$152M meant for SC college scholarships wasn’t spent. How will budget writers use the cash now?

State budget writers will apparently have about $152 million more than expected when they put together a state spending plan for the next fiscal. year. The source: unspent millions from a lottery scholarship program run by the Commission on Higher Education.

The amount was disclosed earlier this week in an Office of the Inspector General report, which said the commission had accumulated unused lottery profits over six years.

However, every student who qualified for a scholarship received one, said Rusty Monhollon, the executive director of Commission on Higher Education.

He added the commission has adjusted the formula it uses to predict how much scholarship money it will need.

South Carolina needs to do “all we can to educate the young people in our state, and $152 million would go a long way to doing a lot for that,” Gov. Henry McMaster told reporters earlier this week.

State law says lottery money must be used for educational purposes such as scholarships, tuition grants, educational technology upgrades at libraries, homework centers, grants to teachers pursuing advanced education or even school buses.

“If it’s lottery money, then it ought to be used for the lottery scholarships, McMaster said.

The governor added the state could use scholarships to encourage people to become nurses or teachers, which are fields that have shortages.

Monhollon told The State the CHE intends to return the unused dollars to the General Assembly.

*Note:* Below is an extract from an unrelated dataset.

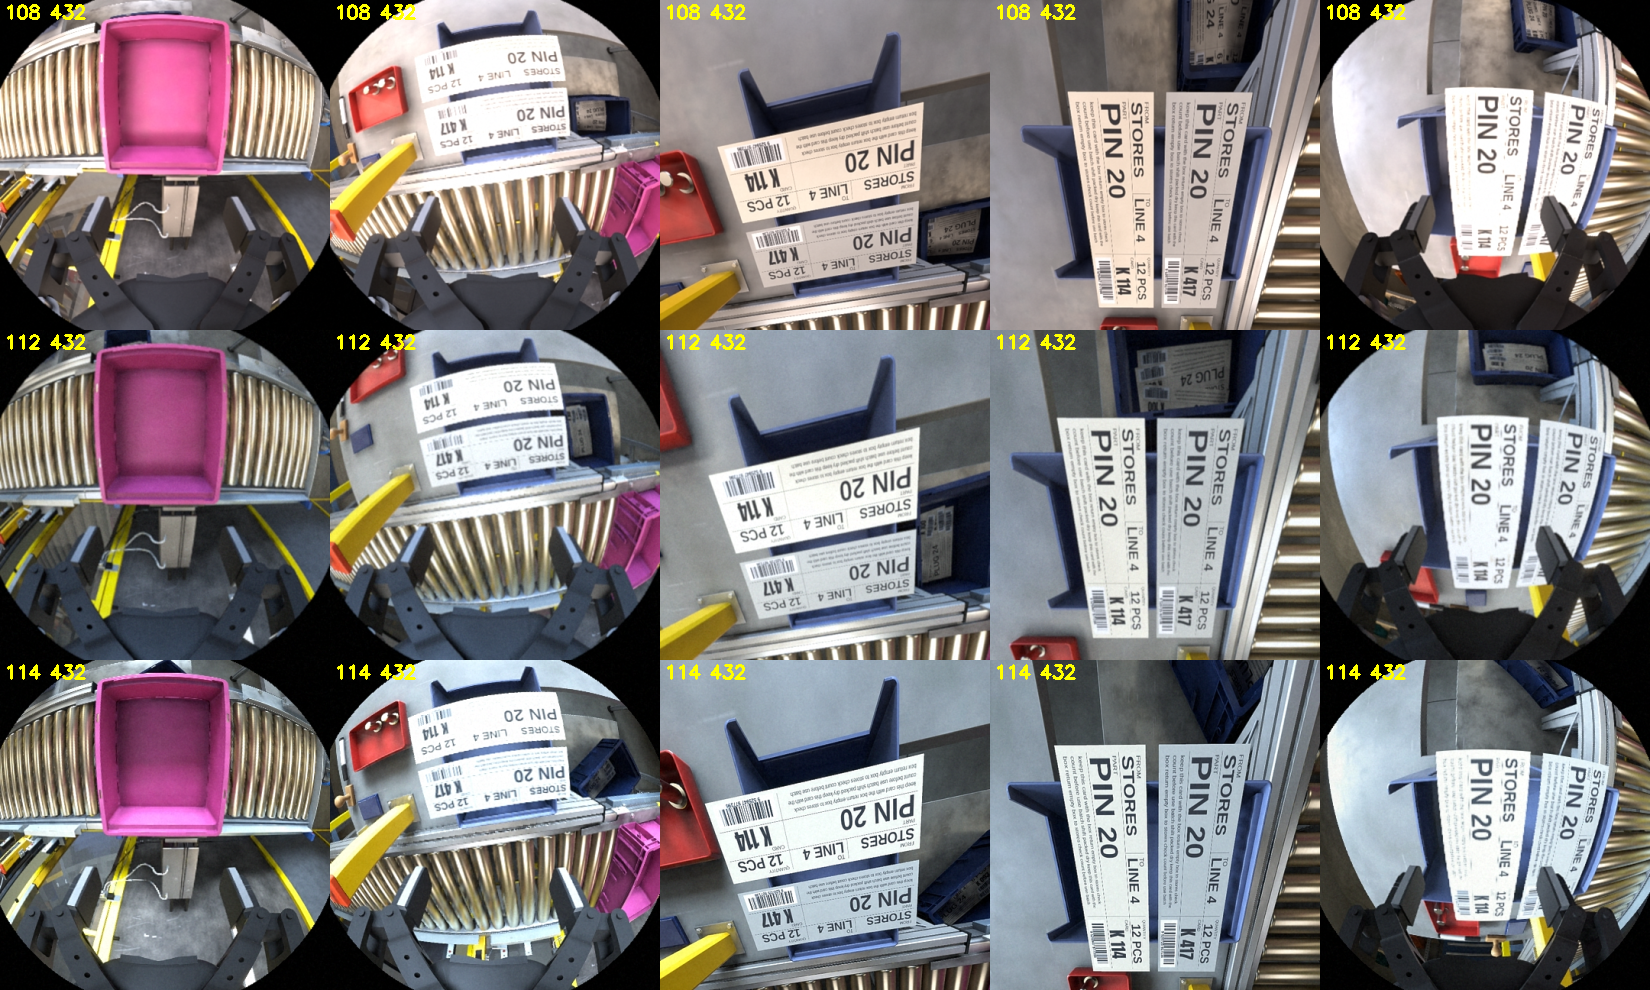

Monhollon suggested using the money to help students with some college credits complete a degree or to create a loan forgiveness program for those going into a health care related field.

Building an overall spending plan next year may be a challenge for budget writers who have to grapple with hundreds of millions of dollars more of requests than available cash.

State agencies requested about $2.9 billion in capital and other one-time costs. Before the CHE report was released, state economists projected only $896 million in one-time dollars would be available.

One-time dollars refers to revenue that will only be available for one year, such as unspent surpluses that came above state economists estimates. Recurring money refers to sales or income taxes, which can grow from year to year as long as the economy grows.

State agencies made about $1.4 billion in new “recurring” requests, usually money spent on programming and salaries. Only $673 million in new annual money is expected to be available, and the amount could be spent on teacher pay raises, state employee pay raises, Medicaid spending and state employee health insurance.

Among those recurring requests is about $128 million from colleges and universities to pay for tuition mitigation, increased scholarships and increase cost of operation.

Tuition mitigation,included in the state budget for five consecutive years, is meant to keep tuition rates for in-state students frozen and help make the cost of higher education affordable.

But using the $152 million to help freeze tuition rates may not be an ideal solution.

“You wouldn’t want to do that on a one-time dollar thing,” aid House Ways and Means Chairman Bruce Bannister, R-Greenville, whose committee will get the first bite at writing a state budget next year. He added if lawmakers paid for tuition mitigation with one-time money, continuing the expense the next year requires doubling the amount of money spent.

“I’m surprised we have that much unspent funds, so we’ll spend some time figuring out where we could allocate that the best,” Bannister added.